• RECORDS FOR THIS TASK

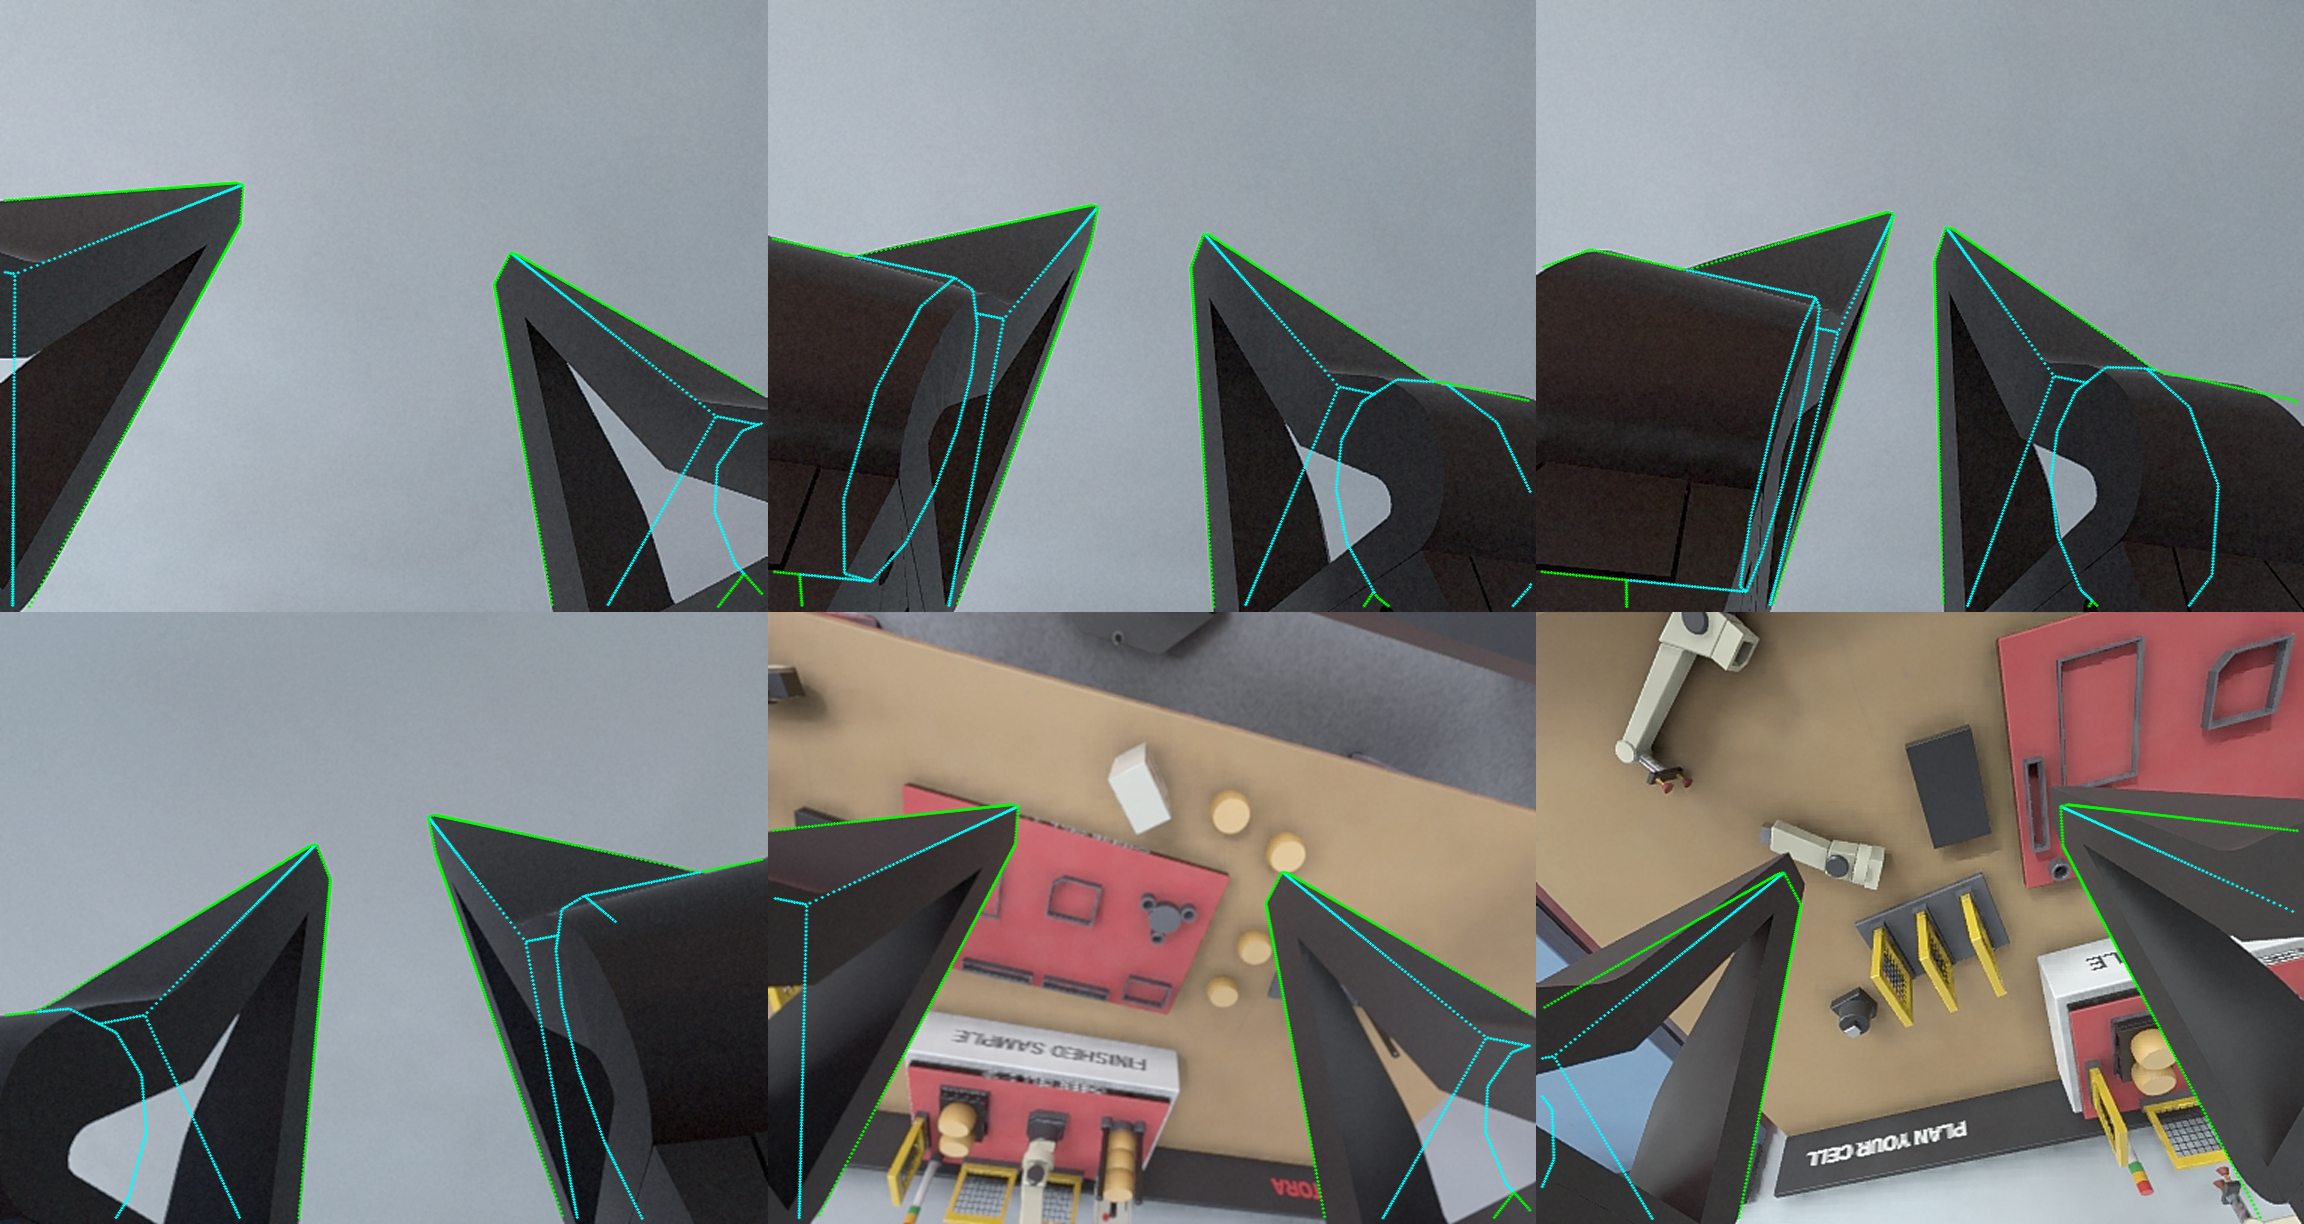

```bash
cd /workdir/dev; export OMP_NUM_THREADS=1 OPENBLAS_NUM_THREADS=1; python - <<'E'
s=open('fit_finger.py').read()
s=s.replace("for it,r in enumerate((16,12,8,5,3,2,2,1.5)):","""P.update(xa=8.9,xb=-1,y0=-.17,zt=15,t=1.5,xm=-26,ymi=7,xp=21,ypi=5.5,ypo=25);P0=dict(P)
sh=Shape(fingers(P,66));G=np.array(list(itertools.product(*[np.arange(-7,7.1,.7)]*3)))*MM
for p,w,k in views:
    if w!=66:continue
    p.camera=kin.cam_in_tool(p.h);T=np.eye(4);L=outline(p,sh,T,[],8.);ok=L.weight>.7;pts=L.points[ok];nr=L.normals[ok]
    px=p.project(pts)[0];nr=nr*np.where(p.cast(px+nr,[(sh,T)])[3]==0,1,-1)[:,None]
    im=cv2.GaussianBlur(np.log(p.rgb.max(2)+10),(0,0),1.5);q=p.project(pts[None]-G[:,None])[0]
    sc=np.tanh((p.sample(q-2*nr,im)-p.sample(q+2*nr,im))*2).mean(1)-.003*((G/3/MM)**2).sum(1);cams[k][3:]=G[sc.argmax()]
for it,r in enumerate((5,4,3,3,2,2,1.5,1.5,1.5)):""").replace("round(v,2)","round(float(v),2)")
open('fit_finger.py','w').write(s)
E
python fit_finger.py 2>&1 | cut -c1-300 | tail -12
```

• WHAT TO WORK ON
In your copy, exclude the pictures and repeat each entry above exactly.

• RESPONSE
```bash
cd /workdir/dev; export OMP_NUM_THREADS=1 OPENBLAS_NUM_THREADS=1; python - <<'E'
s=open('fit_finger.py').read()
s=s.replace("for it,r in enumerate((16,12,8,5,3,2,2,1.5)):","""P.update(xa=8.9,xb=-1,y0=-.17,zt=15,t=1.5,xm=-26,ymi=7,xp=21,ypi=5.5,ypo=25);P0=dict(P)
sh=Shape(fingers(P,66));G=np.array(list(itertools.product(*[np.arange(-7,7.1,.7)]*3)))*MM
for p,w,k in views:
    if w!=66:continue
    p.camera=kin.cam_in_tool(p.h);T=np.eye(4);L=outline(p,sh,T,[],8.);ok=L.weight>.7;pts=L.points[ok];nr=L.normals[ok]
    px=p.project(pts)[0];nr=nr*np.where(p.cast(px+nr,[(sh,T)])[3]==0,1,-1)[:,None]
    im=cv2.GaussianBlur(np.log(p.rgb.max(2)+10),(0,0),1.5);q=p.project(pts[None]-G[:,None])[0]
    sc=np.tanh((p.sample(q-2*nr,im)-p.sample(q+2*nr,im))*2).mean(1)-.003*((G/3/MM)**2).sum(1);cams[k][3:]=G[sc.argmax()]
for it,r in enumerate((5,4,3,3,2,2,1.5,1.5,1.5)):""").replace("round(v,2)","round(float(v),2)")
open('fit_finger.py','w').write(s)
E
python fit_finger.py 2>&1 | cut -c1-300 | tail -12
```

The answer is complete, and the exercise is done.